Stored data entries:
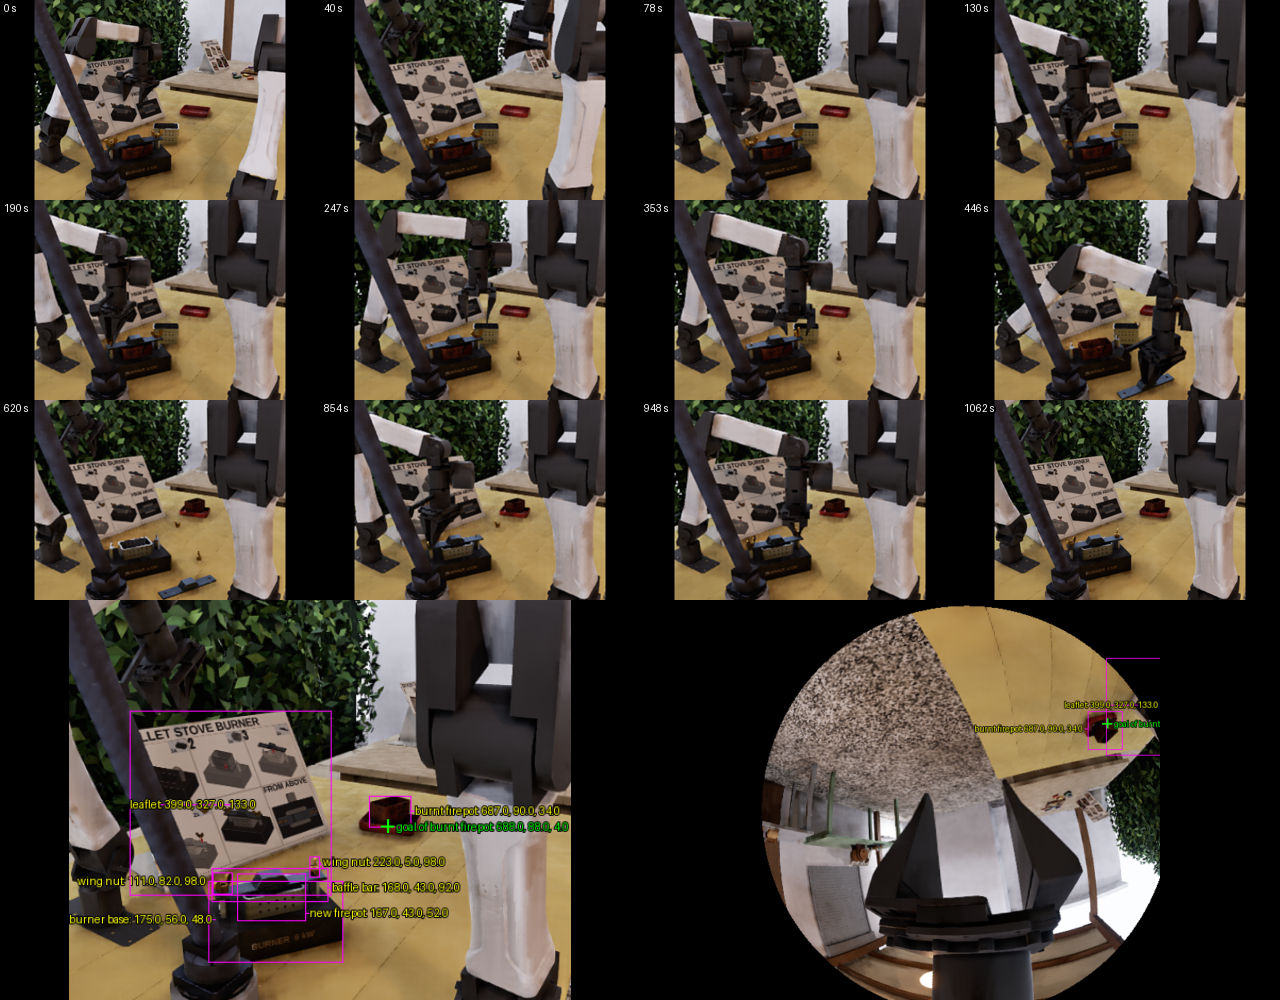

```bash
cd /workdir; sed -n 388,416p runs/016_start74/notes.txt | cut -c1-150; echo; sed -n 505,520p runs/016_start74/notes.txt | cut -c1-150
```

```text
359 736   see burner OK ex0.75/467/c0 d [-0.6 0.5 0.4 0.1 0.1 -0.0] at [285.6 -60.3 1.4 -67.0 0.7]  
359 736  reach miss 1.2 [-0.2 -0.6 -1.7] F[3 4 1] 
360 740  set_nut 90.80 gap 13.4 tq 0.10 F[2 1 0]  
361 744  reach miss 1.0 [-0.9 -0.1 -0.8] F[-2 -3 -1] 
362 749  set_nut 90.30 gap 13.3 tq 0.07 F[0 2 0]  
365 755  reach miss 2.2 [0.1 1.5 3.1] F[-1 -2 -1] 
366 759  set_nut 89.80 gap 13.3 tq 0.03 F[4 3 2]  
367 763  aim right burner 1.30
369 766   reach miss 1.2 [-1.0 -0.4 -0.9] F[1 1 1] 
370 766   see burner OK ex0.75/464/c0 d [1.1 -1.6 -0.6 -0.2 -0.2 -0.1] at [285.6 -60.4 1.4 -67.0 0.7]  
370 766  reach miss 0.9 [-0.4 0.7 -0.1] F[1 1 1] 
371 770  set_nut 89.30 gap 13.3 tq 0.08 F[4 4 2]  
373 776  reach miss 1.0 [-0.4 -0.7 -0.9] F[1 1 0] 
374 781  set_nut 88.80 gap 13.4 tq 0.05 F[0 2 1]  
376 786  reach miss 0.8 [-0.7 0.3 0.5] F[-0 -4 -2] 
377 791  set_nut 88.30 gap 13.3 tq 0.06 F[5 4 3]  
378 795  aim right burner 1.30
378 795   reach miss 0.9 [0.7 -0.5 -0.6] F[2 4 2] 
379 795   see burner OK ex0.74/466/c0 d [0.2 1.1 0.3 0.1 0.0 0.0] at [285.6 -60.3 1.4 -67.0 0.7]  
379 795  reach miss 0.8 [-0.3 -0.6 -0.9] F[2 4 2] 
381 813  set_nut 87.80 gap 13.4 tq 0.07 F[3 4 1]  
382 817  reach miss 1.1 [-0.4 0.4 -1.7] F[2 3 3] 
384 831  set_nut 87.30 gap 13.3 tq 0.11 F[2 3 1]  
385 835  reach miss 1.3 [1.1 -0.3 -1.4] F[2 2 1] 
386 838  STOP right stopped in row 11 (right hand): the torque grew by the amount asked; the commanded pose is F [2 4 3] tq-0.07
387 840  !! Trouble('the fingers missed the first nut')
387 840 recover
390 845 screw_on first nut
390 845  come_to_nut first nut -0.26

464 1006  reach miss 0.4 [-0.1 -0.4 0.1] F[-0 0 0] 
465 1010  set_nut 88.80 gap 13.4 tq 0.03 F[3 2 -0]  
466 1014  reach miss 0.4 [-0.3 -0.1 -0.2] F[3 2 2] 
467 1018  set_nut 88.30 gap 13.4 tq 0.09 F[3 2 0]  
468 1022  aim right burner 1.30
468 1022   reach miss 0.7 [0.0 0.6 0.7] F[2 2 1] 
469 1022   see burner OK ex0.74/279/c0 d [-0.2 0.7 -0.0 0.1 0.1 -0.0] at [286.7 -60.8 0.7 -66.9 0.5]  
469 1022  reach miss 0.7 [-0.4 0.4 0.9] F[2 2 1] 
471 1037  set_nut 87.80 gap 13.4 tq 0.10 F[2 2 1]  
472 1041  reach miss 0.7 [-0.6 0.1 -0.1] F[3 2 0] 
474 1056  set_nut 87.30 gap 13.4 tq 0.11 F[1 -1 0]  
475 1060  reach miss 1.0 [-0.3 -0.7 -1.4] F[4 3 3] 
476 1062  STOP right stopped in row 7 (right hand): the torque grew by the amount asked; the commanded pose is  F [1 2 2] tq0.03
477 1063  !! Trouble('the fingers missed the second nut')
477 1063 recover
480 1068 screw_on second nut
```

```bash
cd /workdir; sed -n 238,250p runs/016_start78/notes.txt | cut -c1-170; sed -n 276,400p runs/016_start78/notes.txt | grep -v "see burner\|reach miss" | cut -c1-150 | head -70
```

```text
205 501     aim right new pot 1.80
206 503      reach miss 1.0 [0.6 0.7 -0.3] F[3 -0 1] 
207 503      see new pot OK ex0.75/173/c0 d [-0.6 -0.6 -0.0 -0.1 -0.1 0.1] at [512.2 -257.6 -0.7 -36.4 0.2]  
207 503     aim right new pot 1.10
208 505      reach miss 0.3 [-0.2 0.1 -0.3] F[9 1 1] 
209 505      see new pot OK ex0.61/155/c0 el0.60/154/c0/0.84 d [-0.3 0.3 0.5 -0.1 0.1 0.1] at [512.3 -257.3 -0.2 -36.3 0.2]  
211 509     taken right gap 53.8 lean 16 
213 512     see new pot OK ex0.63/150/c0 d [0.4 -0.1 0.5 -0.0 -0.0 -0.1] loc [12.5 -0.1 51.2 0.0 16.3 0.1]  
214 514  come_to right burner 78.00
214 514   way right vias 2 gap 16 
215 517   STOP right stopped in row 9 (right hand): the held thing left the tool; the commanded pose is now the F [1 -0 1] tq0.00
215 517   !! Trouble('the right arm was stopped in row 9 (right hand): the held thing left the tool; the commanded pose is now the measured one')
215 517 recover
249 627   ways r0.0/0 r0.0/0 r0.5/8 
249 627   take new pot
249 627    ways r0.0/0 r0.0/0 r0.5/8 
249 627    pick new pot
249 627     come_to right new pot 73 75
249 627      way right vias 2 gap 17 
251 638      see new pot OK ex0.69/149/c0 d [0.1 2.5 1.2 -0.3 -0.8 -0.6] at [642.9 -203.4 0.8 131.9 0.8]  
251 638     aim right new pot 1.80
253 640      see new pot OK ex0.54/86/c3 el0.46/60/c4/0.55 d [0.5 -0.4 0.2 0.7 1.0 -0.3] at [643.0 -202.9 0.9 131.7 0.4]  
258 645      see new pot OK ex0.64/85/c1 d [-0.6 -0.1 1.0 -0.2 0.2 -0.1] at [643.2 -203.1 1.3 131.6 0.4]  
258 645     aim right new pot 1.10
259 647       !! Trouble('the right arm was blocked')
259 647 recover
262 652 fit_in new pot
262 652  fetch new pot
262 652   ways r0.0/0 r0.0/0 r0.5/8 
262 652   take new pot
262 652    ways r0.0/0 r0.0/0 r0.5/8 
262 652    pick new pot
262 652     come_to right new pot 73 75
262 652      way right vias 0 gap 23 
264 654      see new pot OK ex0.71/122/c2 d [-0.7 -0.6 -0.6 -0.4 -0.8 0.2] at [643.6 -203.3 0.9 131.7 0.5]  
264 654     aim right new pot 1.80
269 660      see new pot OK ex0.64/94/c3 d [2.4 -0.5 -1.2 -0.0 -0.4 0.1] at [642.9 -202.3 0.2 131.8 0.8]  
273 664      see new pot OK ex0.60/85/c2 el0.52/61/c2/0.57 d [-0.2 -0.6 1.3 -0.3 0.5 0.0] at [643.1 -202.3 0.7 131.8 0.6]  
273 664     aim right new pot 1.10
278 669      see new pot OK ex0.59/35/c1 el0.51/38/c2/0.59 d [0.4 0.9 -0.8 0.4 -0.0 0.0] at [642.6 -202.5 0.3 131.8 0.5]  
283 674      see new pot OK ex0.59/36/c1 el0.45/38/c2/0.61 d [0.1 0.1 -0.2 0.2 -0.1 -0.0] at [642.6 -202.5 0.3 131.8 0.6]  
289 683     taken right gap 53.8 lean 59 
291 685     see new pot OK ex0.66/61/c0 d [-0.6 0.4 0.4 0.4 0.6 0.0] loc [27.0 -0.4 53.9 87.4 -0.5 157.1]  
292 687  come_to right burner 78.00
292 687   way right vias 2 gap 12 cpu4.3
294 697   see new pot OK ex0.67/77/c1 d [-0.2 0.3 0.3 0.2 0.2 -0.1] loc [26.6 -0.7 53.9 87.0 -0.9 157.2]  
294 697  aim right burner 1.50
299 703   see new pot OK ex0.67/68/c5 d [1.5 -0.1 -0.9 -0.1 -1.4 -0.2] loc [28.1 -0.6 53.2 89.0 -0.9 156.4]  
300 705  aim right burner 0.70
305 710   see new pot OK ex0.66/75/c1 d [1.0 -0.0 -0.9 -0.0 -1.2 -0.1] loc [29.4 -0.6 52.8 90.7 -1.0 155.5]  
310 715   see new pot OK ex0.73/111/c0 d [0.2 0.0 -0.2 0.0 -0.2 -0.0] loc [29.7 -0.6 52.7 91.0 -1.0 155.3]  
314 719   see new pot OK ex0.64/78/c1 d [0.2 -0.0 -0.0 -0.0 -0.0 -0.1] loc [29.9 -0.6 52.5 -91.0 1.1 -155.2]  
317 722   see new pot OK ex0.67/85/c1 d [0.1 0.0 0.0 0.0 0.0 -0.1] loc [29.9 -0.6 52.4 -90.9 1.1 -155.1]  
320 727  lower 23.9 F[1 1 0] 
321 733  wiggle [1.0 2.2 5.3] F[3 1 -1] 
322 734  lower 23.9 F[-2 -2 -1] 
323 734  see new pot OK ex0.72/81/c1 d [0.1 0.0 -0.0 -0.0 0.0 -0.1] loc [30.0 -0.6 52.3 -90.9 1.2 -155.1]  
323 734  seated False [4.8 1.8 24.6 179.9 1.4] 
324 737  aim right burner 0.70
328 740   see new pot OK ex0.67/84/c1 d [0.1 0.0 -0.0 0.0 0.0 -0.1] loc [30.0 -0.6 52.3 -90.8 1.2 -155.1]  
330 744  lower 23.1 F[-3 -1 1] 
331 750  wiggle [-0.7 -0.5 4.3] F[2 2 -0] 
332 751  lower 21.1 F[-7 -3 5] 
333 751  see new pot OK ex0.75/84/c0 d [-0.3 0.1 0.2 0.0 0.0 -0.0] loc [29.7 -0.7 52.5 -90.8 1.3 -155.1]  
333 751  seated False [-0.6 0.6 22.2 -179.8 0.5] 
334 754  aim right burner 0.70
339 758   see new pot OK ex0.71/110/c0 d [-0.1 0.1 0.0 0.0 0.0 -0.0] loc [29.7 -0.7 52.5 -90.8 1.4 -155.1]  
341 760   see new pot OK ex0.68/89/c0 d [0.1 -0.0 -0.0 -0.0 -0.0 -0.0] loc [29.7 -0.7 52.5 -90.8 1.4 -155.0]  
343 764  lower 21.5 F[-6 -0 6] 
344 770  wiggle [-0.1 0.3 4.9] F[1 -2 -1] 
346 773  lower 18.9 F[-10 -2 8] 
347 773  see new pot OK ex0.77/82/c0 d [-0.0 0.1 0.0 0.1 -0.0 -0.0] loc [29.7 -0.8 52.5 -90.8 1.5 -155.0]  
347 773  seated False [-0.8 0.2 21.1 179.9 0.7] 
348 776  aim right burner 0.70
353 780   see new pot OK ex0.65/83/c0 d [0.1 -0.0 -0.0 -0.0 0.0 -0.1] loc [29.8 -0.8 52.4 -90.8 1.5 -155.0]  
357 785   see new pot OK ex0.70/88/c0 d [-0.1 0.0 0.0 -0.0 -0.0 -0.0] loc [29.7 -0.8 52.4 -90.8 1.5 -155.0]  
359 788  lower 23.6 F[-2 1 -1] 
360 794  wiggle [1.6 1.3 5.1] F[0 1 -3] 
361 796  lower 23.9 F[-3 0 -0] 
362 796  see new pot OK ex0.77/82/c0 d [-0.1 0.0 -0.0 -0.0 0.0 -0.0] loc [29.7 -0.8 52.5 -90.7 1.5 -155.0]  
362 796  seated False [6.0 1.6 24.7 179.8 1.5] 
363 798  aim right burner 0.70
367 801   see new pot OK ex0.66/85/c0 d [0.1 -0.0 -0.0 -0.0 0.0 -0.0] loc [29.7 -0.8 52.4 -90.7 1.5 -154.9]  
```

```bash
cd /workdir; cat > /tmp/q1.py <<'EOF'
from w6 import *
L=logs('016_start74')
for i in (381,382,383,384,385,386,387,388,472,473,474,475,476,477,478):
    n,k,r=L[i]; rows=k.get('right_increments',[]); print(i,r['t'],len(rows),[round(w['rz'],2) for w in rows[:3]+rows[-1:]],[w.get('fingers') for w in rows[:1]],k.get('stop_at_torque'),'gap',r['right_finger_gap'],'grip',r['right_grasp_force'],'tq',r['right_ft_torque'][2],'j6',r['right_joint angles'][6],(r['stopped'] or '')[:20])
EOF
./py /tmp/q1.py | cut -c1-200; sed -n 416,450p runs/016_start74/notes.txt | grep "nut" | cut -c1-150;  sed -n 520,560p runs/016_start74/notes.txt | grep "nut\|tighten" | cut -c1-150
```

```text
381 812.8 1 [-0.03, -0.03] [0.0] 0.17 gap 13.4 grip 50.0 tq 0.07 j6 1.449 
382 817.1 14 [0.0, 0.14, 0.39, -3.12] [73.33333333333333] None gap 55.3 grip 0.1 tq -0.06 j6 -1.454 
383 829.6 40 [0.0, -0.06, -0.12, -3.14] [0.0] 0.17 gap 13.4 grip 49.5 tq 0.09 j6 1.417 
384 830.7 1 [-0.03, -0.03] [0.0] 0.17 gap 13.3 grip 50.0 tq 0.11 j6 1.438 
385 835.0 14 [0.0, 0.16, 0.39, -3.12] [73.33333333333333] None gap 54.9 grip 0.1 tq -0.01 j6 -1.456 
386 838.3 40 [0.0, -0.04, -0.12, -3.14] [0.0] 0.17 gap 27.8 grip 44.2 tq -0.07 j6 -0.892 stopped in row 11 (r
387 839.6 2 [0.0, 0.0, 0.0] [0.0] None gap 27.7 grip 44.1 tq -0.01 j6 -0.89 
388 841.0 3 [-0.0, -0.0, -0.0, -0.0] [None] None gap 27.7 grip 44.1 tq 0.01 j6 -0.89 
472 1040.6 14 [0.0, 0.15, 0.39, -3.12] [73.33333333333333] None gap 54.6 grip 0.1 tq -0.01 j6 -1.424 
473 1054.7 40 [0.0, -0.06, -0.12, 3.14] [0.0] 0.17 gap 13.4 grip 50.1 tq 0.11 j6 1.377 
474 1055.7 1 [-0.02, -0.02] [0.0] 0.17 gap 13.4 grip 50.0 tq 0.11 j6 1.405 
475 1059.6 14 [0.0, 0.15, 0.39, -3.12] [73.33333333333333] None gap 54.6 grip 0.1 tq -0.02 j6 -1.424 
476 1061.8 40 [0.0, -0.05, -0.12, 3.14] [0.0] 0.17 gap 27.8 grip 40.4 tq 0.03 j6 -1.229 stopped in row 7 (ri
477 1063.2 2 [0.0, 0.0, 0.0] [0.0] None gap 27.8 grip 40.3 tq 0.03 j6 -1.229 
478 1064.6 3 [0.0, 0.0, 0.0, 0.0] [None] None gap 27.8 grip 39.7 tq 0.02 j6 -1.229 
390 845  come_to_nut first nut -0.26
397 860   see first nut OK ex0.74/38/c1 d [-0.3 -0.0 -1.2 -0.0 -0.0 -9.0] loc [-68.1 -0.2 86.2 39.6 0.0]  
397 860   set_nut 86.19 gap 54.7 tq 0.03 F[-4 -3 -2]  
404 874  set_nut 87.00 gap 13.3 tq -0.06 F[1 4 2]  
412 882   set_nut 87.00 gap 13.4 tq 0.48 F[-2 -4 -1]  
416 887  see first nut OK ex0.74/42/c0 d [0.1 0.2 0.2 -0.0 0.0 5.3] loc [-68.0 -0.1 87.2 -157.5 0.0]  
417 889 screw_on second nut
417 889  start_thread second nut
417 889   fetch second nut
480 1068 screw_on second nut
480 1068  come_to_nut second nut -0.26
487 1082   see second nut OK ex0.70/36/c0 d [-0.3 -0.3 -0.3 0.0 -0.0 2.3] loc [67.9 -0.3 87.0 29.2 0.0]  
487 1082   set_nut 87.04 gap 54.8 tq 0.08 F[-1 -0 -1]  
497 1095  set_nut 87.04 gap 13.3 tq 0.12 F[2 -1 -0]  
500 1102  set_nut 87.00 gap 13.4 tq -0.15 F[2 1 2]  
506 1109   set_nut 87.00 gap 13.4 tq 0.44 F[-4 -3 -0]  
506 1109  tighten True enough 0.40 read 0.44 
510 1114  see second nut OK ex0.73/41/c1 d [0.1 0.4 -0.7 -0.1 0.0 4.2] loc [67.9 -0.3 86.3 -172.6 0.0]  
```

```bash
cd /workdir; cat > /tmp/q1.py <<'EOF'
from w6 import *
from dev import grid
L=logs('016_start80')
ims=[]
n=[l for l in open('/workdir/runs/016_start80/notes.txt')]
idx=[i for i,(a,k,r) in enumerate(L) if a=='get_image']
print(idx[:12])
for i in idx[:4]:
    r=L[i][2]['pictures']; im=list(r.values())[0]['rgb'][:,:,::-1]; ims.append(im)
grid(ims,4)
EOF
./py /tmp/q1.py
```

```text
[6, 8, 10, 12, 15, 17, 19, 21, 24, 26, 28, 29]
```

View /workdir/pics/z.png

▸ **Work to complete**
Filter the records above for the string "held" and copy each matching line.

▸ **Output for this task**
215 517   STOP right stopped in row 9 (right hand): the held thing left the tool; the commanded pose is now the F [1 -0 1] tq0.00
215 517   !! Trouble('the right arm was stopped in row 9 (right hand): the held thing left the tool; the commanded pose is now the measured one')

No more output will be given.